The last such act of fiscal terror I received from chase came when I was woken up by a chase telemarketer to inform me that I owed them fifty dollars. I was a bit surprised by this because a full three weeks before this call I had cancelled my chase account entirely. As it turns out they were assessing automatic charge from netflix to the card of the account that I had cancelled. This then lead to a forty dollar over draft charge. I found this last bit particularly surprising because chase had attempted to get me to consent to overdraft charges with all of the kindness and patience you expect from a hyena tearing flesh and marrow from the corpse of a Gazelle. I had, in fact, told them that I did not consent to overdraft charges five times. Two of these were during unsolicited phone calls, two of them were via mail and one of them was in person where the subject was brought up three times and I said directly, bluntly, and towards the end with undertones of violence that I have absolutely no interest in that service.

I went to the bank that day, something I try to avoid as chase banks reek of false comfort and over engineered kiosk design. Because the chairs at chase are intentionally uncomfortable, and old negotiating trick, I chose to to stand, or more accurately loom, over the woman while she explained their devilry to me. I think the fact that I went through the effort to menace a completely innocent woman in her mid forties is the only reason I was able to get them to revoke those charges, after which I went through a process of bullying her into actually closing the damn account. I expect to have to deal with even more bullshit from them any day now.

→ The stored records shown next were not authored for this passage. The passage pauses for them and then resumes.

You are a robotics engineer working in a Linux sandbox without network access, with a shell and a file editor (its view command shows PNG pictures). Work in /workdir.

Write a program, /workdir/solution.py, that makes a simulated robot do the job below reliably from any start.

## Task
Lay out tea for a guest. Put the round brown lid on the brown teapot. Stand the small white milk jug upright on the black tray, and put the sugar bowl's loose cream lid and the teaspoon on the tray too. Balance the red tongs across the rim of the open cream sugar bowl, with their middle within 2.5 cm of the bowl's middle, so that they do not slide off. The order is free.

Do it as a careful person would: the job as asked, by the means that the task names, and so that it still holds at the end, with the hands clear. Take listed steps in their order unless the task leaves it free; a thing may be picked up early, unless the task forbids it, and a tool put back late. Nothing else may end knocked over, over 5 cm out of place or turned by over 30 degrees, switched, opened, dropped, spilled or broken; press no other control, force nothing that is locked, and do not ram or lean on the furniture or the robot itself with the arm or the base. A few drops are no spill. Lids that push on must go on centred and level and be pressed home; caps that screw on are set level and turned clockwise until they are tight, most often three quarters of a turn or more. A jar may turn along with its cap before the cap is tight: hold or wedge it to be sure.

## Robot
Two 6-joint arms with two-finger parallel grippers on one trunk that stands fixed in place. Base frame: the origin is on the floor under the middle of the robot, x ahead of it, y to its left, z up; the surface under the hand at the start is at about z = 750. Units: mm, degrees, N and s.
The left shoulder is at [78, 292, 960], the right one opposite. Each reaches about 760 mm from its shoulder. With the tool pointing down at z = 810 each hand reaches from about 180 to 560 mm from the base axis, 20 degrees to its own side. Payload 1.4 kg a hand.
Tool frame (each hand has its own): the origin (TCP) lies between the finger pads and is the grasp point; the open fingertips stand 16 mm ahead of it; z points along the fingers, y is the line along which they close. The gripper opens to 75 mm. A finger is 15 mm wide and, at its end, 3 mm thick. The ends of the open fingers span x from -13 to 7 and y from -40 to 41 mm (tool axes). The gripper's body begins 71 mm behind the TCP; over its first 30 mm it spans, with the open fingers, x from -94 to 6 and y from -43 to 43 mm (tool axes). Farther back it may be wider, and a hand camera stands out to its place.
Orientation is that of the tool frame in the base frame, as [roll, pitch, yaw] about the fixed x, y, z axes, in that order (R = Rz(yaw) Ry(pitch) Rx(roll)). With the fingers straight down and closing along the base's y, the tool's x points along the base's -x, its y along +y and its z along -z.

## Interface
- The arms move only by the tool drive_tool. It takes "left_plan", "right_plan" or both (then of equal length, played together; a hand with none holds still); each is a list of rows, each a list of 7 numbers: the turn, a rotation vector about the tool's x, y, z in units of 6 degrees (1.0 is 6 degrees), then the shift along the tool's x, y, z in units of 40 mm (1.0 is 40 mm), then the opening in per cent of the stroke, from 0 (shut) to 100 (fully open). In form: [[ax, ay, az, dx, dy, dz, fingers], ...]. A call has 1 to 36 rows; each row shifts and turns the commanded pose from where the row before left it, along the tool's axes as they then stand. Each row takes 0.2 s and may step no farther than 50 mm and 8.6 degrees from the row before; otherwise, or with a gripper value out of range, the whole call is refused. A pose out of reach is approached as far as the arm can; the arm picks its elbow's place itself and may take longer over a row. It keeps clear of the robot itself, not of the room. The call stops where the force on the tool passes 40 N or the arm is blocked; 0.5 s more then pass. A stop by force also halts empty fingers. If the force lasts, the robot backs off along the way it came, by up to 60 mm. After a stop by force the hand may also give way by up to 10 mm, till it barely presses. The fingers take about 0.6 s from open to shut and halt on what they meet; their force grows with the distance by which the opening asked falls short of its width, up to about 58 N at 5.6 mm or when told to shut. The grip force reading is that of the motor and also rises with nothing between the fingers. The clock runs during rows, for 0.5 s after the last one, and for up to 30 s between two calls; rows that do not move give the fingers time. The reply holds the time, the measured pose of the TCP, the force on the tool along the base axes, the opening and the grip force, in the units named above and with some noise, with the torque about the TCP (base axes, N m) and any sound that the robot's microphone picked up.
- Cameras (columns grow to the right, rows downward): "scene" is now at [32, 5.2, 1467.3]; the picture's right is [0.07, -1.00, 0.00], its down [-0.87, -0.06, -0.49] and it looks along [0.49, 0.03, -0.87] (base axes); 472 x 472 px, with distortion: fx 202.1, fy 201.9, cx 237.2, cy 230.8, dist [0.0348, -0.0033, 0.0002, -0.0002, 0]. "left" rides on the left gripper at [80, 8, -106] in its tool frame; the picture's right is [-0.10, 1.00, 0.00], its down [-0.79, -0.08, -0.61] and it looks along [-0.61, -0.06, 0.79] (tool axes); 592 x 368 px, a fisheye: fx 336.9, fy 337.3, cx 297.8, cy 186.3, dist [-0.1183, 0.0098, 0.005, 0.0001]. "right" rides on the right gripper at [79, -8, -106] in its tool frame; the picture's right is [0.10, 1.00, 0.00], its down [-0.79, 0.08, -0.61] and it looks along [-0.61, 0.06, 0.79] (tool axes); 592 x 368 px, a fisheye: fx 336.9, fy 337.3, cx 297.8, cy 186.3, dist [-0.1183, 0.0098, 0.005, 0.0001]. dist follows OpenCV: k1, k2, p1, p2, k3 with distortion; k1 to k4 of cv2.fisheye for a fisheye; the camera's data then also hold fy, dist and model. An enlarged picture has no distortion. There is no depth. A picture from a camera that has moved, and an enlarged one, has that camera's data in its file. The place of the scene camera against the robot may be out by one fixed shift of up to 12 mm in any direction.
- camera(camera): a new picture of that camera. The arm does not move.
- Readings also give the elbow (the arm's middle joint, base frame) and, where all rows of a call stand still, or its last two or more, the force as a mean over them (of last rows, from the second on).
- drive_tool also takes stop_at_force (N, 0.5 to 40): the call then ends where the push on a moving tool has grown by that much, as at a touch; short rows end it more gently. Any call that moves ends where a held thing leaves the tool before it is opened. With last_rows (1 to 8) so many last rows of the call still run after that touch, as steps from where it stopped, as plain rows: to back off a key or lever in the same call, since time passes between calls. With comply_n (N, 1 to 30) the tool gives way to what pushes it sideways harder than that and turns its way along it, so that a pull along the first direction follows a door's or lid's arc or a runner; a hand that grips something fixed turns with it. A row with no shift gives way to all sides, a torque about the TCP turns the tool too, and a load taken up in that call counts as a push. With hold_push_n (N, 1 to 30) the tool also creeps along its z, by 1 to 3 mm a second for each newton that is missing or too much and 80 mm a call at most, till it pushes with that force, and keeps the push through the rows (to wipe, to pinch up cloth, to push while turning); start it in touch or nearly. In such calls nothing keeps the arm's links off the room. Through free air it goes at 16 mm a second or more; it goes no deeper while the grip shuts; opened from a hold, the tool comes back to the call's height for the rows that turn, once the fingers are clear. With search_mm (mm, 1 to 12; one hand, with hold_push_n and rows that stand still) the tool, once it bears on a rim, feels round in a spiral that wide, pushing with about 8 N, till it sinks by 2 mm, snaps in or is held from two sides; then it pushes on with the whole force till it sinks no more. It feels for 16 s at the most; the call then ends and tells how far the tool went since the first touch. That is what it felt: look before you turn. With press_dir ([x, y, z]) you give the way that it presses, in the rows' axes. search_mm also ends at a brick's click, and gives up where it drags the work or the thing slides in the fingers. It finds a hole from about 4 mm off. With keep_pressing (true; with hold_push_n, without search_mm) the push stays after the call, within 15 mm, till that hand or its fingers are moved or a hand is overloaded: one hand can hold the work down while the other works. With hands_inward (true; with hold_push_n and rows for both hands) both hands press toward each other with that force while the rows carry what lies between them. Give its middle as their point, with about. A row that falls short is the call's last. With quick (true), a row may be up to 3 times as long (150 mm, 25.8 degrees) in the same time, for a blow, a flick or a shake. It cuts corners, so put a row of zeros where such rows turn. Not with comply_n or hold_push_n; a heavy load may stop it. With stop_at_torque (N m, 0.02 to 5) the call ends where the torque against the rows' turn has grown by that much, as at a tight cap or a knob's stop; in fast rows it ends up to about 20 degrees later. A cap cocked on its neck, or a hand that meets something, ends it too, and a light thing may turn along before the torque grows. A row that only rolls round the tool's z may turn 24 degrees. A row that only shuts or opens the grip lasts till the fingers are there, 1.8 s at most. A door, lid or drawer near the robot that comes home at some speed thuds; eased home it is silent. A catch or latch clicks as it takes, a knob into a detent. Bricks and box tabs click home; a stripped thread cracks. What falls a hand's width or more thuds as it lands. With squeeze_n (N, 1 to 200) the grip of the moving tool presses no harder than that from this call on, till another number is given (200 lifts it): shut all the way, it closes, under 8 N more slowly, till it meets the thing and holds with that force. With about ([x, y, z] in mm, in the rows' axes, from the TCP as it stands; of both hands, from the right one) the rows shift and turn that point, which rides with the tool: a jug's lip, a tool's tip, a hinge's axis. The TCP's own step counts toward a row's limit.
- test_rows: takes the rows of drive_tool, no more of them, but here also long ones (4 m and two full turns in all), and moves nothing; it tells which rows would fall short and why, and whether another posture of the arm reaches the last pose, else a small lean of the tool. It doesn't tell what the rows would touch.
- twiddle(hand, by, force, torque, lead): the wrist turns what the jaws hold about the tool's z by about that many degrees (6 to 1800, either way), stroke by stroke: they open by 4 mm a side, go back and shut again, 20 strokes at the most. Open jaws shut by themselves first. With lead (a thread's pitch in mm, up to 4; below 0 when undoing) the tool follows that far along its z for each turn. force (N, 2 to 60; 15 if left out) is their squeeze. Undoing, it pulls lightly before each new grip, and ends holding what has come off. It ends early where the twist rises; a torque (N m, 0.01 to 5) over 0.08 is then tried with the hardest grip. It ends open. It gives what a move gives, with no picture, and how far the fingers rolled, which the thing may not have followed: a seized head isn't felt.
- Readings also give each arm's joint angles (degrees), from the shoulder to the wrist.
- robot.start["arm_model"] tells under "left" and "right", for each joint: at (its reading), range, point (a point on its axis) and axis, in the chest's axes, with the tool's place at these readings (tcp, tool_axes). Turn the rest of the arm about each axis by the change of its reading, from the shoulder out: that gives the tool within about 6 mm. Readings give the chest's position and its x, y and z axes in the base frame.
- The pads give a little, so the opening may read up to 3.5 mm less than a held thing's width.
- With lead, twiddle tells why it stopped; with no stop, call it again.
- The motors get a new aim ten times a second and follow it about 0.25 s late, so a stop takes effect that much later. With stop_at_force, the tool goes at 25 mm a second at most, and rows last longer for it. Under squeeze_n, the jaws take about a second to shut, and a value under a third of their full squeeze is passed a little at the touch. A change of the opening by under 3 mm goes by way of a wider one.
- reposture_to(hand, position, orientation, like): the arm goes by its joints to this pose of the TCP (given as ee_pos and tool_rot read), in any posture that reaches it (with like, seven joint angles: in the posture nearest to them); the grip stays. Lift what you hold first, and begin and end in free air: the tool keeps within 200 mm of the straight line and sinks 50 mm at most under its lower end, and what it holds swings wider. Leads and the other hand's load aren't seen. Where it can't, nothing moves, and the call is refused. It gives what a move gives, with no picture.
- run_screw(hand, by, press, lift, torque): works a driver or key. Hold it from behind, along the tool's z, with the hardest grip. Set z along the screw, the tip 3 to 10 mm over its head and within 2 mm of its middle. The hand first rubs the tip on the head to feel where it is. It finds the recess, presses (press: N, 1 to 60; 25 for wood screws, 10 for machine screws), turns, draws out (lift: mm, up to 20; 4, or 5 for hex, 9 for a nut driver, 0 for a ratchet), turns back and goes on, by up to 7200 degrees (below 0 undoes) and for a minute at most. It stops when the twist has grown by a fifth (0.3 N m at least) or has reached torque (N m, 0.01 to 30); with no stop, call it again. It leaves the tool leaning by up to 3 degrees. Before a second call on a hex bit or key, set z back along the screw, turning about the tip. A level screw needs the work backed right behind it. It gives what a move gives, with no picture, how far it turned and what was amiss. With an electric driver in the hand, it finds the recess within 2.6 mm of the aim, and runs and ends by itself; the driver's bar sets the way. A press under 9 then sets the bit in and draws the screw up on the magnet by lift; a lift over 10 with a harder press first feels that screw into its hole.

The second story, the one that is about to cost me four hundred dollars, goes something like this. When I lived in west Seattle I was a regular attendee of an Allstar Fitness gym. It was a good gym, and when I made the deal I was told that cancelling ahead of the one year contract wouldn't be a problem. This was particularly important because I would be moving to Olympia well before that year expired. In may of that year, right around the time I was moving to Federal Way, I told the person at the front desk that I would need to end my contract. She said that was fine and that it would be handled. I was surprised by the simplicity of it, but she assured me it would be taken care of.

To put it most simply, that bitch lied to me.

This morning I received a message on my phone threatening legal action and saying something about seven months of delinquency. I returned the call, as I do with most calls which mention state attorney generals and collection through legal channels, and talked with a very tired sounding woman who explained to me just how the aforementioned bitch had lied to me, and what would result from it. This leaves me at an interesting point where I'm right, but I can't prove it, and I don't have the means to fight it. Any means of fighting it would probably cost me even more then I'm paying now. All it means is that my recent financial freedom is going to take a serious hit. Luckily we're at the start of the month, so my finances have the leeway to take said hit, but it still puts another on the long list of reasons I revile most major corporations.